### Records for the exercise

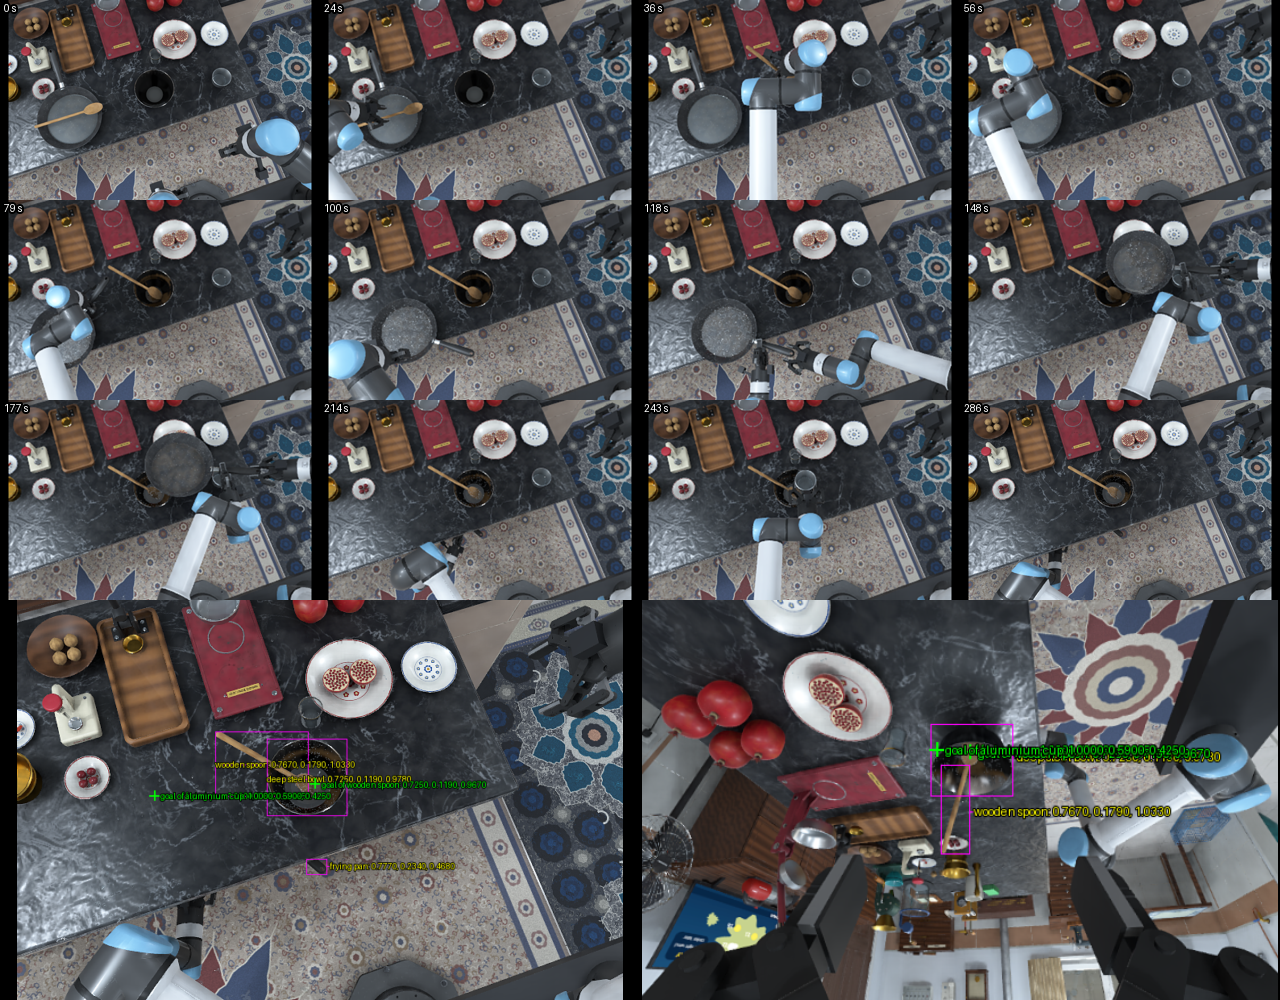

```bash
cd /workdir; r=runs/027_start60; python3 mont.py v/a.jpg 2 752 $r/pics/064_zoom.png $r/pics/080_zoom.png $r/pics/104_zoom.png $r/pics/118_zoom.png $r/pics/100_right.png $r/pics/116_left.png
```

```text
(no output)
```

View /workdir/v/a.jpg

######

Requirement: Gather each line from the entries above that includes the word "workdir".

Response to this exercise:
cd /workdir; r=runs/027_start60; python3 mont.py v/a.jpg 2 752 $r/pics/064_zoom.png $r/pics/080_zoom.png $r/pics/104_zoom.png $r/pics/118_zoom.png $r/pics/100_right.png $r/pics/116_left.png
View /workdir/v/a.jpg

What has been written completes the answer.